In the 1800s, some natural philosophers looked to embryos to try to find the common plan for life on earth. Paramount among these observers was Karl Ernst von Baer. Born to a noble family, he initially trained to be a physician. His academic mentor suggested that he study chicken development and try to understand how chicken organs developed.

Unfortunately, von Baer could not afford incubators to work on chickens, nor could he afford many eggs. This was not very promising. Lucky for him, he had an affluent friend, Christian Pander, who could afford to do the experiments. As they looked at embryos, they found something fundamental:
all organs in the chicken can be traced to one of three layers of tissue in the developing embryo.
These three layers became known as the germ layers. They achieved almost legendary status, which they retain even to this day.

Pander’s three layers gave von Baer the means to ask important questions. Do all animals share this pattern? Are the hearts, lungs, and muscles of all animals derived from these layers? And, importantly, do the same layers develop into the same organs in different species?

Von Baer compared the three layers of Pander’s chicken embryos with everything else he could get his hands on: fish, reptiles, and mammals. Yes, every animal organ originated in one of these three layers. Significantly, the three layers formed the same structures in every species. Every heart of every species formed from the same layer. Another layer gave rise to every brain of every animal. And so on.
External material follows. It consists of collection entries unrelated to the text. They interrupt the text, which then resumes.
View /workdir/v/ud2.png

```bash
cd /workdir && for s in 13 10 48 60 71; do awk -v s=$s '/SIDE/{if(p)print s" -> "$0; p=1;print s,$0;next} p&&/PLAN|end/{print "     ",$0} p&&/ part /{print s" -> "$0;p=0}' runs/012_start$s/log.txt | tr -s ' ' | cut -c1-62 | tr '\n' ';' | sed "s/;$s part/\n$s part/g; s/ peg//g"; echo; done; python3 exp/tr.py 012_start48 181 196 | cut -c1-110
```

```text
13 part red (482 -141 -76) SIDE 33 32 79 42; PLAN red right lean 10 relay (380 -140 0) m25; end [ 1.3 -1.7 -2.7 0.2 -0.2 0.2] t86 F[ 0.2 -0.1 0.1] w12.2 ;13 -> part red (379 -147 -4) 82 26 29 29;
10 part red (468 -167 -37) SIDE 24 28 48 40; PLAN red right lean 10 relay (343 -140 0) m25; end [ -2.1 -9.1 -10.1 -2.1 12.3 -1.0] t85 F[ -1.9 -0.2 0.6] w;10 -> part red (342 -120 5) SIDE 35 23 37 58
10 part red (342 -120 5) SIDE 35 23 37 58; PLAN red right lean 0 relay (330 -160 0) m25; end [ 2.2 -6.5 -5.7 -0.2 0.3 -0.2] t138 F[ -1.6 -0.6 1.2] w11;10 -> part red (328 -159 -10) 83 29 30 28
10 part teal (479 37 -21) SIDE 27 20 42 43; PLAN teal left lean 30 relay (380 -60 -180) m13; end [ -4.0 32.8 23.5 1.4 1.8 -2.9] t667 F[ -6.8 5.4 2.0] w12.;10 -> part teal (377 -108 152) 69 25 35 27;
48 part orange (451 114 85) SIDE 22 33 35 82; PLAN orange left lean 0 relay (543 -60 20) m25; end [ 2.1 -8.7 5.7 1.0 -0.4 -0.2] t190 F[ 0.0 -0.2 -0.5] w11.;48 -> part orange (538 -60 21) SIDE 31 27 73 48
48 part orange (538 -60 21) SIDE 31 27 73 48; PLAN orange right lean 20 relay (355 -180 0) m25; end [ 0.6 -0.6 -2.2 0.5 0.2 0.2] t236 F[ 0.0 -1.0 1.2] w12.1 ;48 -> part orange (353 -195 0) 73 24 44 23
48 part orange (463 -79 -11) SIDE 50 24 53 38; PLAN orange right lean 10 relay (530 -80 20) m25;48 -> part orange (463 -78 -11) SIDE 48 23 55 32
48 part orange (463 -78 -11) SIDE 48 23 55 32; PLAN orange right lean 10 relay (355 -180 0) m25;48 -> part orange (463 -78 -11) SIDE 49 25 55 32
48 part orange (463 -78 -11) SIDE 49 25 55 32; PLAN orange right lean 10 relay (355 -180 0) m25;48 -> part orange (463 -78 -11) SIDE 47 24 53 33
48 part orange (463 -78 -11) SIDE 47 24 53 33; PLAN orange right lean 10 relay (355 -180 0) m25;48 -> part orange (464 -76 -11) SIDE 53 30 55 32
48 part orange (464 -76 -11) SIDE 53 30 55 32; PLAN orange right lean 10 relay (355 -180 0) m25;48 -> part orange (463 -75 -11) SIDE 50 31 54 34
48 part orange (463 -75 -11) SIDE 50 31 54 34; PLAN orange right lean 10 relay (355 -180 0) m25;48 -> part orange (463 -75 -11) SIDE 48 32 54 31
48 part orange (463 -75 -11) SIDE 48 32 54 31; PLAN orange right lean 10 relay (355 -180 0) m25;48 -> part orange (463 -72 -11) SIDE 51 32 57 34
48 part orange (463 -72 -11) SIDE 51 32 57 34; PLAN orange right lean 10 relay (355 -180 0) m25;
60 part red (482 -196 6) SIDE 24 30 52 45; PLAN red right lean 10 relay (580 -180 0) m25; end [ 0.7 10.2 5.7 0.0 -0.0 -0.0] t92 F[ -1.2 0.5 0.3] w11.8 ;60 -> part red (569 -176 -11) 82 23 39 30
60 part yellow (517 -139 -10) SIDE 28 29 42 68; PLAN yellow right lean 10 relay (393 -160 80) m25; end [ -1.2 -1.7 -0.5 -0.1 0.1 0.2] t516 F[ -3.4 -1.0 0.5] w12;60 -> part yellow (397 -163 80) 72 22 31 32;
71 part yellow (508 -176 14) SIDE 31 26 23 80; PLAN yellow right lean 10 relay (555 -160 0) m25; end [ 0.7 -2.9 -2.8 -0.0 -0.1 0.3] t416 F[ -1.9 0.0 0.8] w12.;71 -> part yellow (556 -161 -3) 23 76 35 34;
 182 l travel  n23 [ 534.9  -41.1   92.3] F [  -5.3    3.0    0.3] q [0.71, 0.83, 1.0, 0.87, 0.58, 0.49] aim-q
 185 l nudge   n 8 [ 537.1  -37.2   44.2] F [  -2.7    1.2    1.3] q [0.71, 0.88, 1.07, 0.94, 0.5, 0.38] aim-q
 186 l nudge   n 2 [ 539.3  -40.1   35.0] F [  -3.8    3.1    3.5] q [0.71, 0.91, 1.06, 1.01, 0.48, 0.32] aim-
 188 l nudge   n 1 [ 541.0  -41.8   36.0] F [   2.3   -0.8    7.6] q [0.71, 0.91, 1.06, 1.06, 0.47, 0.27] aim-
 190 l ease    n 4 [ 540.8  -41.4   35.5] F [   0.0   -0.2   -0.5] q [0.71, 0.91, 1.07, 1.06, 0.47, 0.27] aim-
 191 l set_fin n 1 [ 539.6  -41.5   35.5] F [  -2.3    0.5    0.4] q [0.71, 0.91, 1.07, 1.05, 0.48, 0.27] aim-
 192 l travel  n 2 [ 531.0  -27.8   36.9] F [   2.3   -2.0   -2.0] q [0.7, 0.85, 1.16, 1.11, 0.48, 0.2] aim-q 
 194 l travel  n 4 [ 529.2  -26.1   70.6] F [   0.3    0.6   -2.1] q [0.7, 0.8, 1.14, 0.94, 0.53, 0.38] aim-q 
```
No matter how different the species look as adults, as tiny embryos they all go through the same stages of development.

To fully appreciate the importance of this, we need to look again at our first three weeks after conception. At the moment of fertilization, major changes happen inside the egg—the genetic material of the sperm and egg fuses and the egg begins to divide. Ultimately, the cells form a ball. In humans, over about five days, the single-cell body divides four times, to produce a ball of sixteen cells. This ball of cells, known as a blastocyst, resembles a fluid-filled balloon. A thin spherical wall of cells surrounds some fluid in the center. At this “blastocyst stage” there still does not appear to be any body plan—there is no front and back, and certainly there are not yet any different organs or tissues. On about the sixth day after conception, the ball of cells attaches to its mother’s uterus and begins the process of connecting to it so that mother and embryo can join bloodstreams. There is still no evidence of the body plan. It is a far cry from this ball of cells to anything that you’d recognize as any mammal, reptile, or fish, much less a human.

If we are lucky, our ball of cells has implanted in our mother’s uterus. When a blastocyst implants in the wrong place—when there is an “ectopic implantation”—the results can be dangerous. About 96 percent of ectopic implantations happen in the uterine (or fallopian) tubes, near where conception happens. Sometimes mucus blocks the easy passage of the blastocyst to the uterus, causing it to implant improperly in the tubes. Ectopic pregnancy can cause various tissue ruptures if not caught in time. In really rare cases, the blastocyst is expelled into the mother’s body cavity, the space between her guts and body wall. In even rarer cases, these blastocysts will implant on the outside lining of the mother’s rectum or uterus and the fetus develops to full term! Although these fetuses can sometimes be delivered by an abdominal incision, such implantation is generally very dangerous because it increases the risk of maternal death by bleeding by a factor of 90, as compared with a normal implantation inside the uterus.